E0771.lmb tumor cells were orthotopically injected into wild type mice (Cdh5-CreERt2) or mice with the Shbgene conditionally deleted in EC (Shbflox/flox/Cdh5-CreERt2). This Cre transgene also deletes Shb in some HC [22]. There was no difference in tumor growth until day 14 (Fig. 1) at which ulcerations started to appear over some tumors prompting tumor resection. When the mice were sacrificed three weeks later, visual inspection of lungs revealed increased lung surface metastasis in mice with Shb absent in EC (Fig. 1). (103-114)
The tumor vasculature was investigated since vascular leakage is important for metastasis and the Shb gene has been shown to influence several EC and pericyte parameters. (121-123)
Considering the possibility that tumor immune responses may play a role in tumor metastasis, we.. (156-157)
To determine if these changes would reflect the situation at the lung metastatic seeding sites, we immune profiled lung CD45+ cells in parts of the lungs heavily colonized by tail vein injected tumor cells. As was the case in the primary tumor, the areas colonized by tumor cells exhibited an increased percentage mMDSC cells (Fig. 4) without affecting the presence of Tregs. (180-184)

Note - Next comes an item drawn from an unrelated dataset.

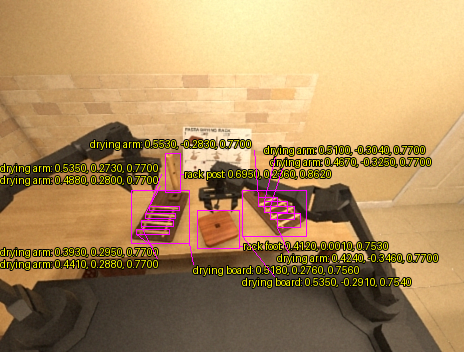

and compared the results with those of HC deleted Shb using Vav1-Cre as a control to exclude off target effects of Cdh5-CreERt2 in HC. (190-192)
The gene expression data have been presented according to established roles as immune response genes (Ifng [23] and Il10 [24]), MDSC recruiting and/or expanding cytokine/chemokine genes (Csf3, Cxcl1, Ccl2[13, 25, 26]), immune checkpoint genes (Ctla4 and PD-L1=Cd274) and Th2 genes (Gata3, Il5 and Il13). (202-205)
Thus , the manuscript has been extensively organized and text inserted into discussion and methods:
The reduction of Th2 gene expression was an effect clearly discrepant from that previously observed using a global Shb KO. In that study we observed an increased Th2 response [27, 28], which is compatible with the finding of increased Il5 expression in CD45+ tumor cells in HC Shb KO mice. The discrepant EC Shb KO response thus reflects effects on tumor infiltration of cells expressing Th2 cytokines. (253-257)
Since the Cdh5-CreERt2 transgene also deletes Shb in some HC, we needed a control to distinguish between EC and HC cell-autonomous effects. Rather than completing whole body irradiation and bone marrow transplantation, we decided to use the Vav1-Cre transgene to obtain almost complete Shb gene deletion in all HC. (337-341)
Round 2
Reviewer 2 Report
Authors have only partially modified their paper; however, they have clarified the main points.
I suggest to revise carefully the text for some minor mistakes; I also suggest a little change:
Discussion
Page 7, Line 190 the phrase “The data indicate that the main…” should be replaced by “The data suggest that the main…”
Author Response
The suggestions have been carefully addressed. Page 7, line 156, "indicate" has been replaced by "suggest" as requested.
The manuscript has been proof read and minor mistakes corrected. On page 2, line 57, of has been replaced by in.
page 2, line 64, "role" has been deleted.
Page 2, line 74, "means" changed to " mechanisms"
Page 5, line 188-189, "affected" changed to "being affected".
Page 6, line 198, "off-target"
page 6, line 220, "the effect"
We thank the reviewer for observing these errors.